Federal Judge Blocks No-Match Rule
A federal judge on Oct. 10 issued a preliminary injunction blocking the Bush Administration from instituting a controversial immigration rule that could force employers to fire workers if their Social Security numbers don’t match federal records. At issue is a final rule announced in August by the Department of Homeland Security regarding Social Security non-match letters. The rule advises employers on how they should respond if they receive a no-match letter (“Employment Correction Request”) from the Social Security Administration (SSA) indicating that the combination of the employee’s name and Social Security number does not match agency records.
SSA had intended to mail out approximately 140,000 employer no-match letters in 2007 affecting more than 8 million workers. Many of these letters are the result of clerical and other errors, and involve the records of U.S. citizens and legal residents. The letters do not necessarily mean that the employee is an illegal alien. However, under the rule if the no-match situation is not resolved within 93 days, the employer must either fire the worker, or risk being charged with an illegal hiring violation if it is ultimately determined that the employee is in fact an illegal alien.
A coalition of civil rights, business and labor groups, and the U.S Chamber of Commerce sued to block the implementation of the rule because they said that SSA records were riddled with errors, and would ultimately result in the mass termination of legal workers.
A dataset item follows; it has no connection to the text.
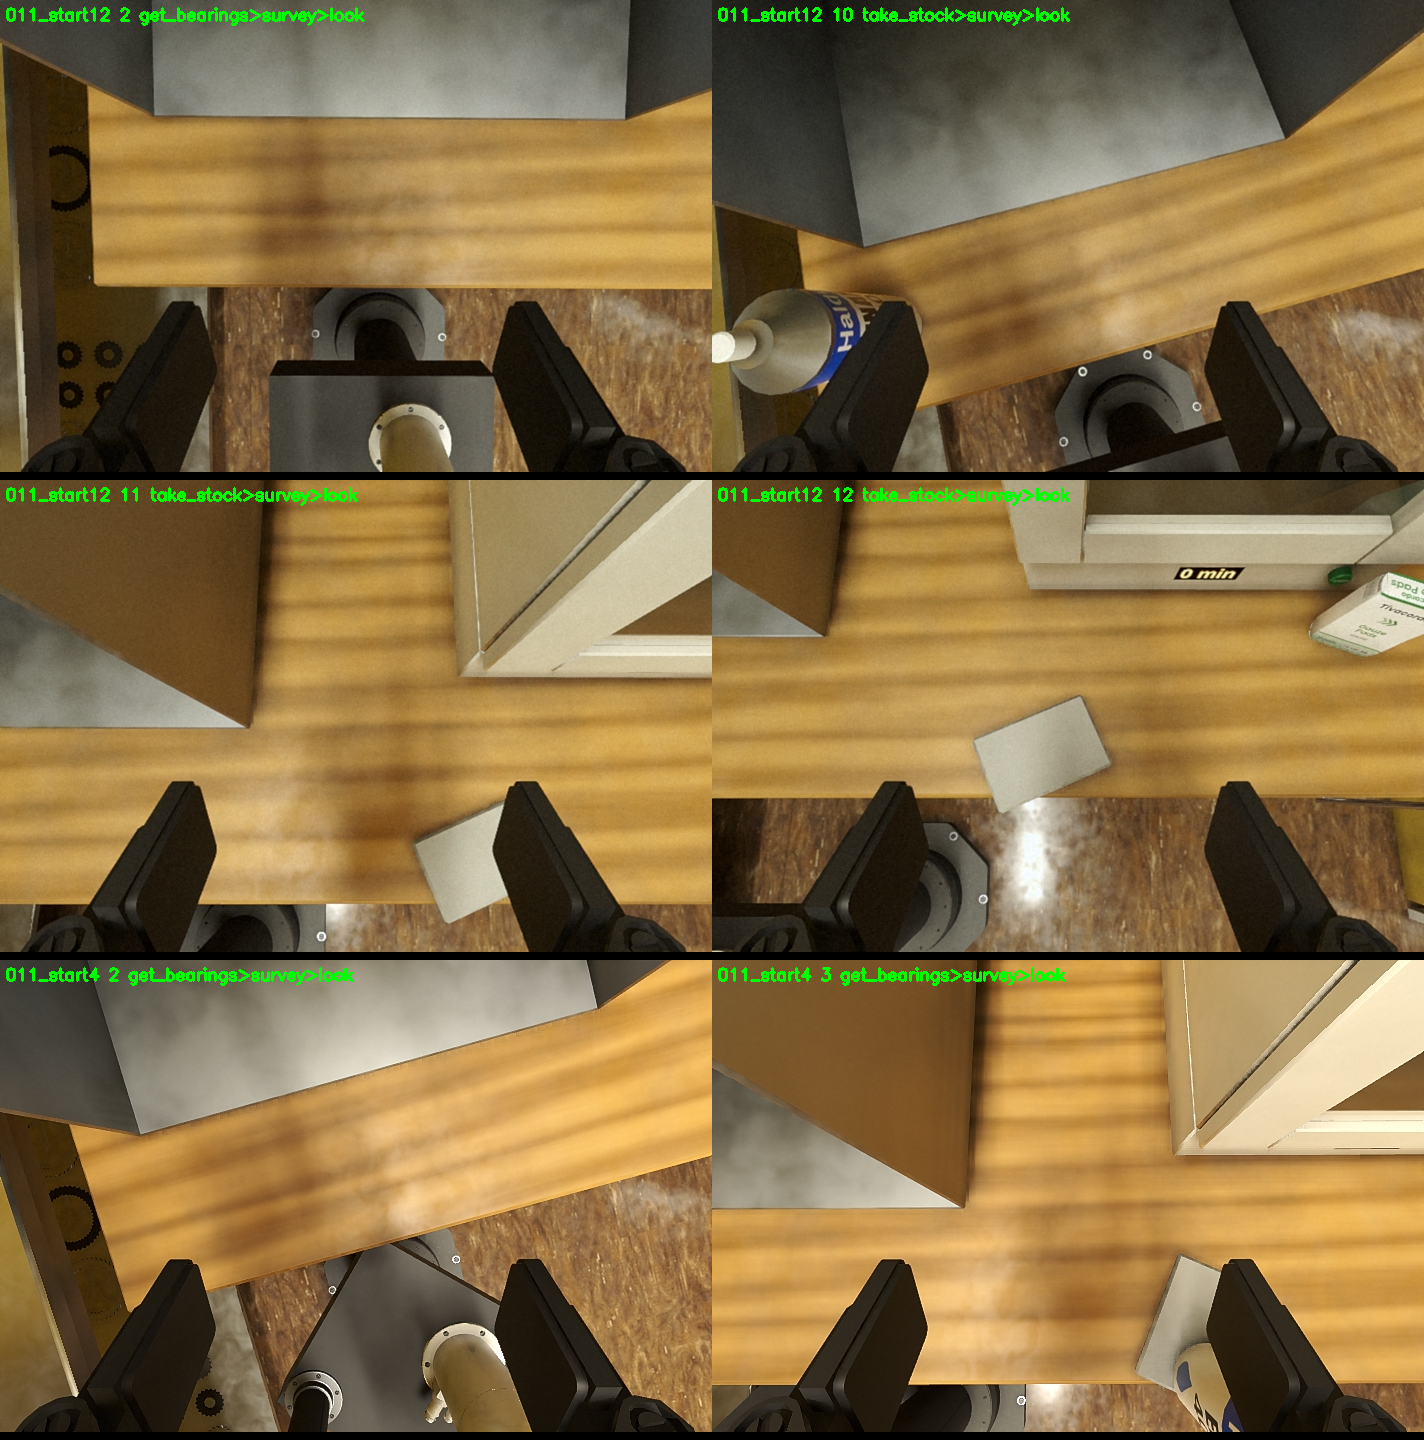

U.S. District Court Judge Charles Breyer of San Francisco said that the coalition had demonstrated a high probability that the Department of Homeland Security had failed to follow proper administrative procedures in promulgating the rule, including a failure to assess the economic impact on small businesses required under the Regulatory Flexibility Act. Judge Breyer found that small businesses could expect to incur significant costs associated with complying with the rule, and, as asserted by the coalition, the “government’s proposal to disseminate no-match letters affecting more than eight million workers will, under the mandated time line, result in the termination of employment to lawfully employed workers.” Issuing the preliminary injunction would, according to Judge Breyer, cause far less harm to the federal government than would necessarily be caused to innocent employers and workers if the rule were permitted to go into effect.
Under the terms of the preliminary injunction, the Department of Homeland Security is barred from implementing the no-match rule pending the court's final decision on the rule's legality, a process which could take many months. For more information, contact David Crump at 1-800-368-5242, x8491.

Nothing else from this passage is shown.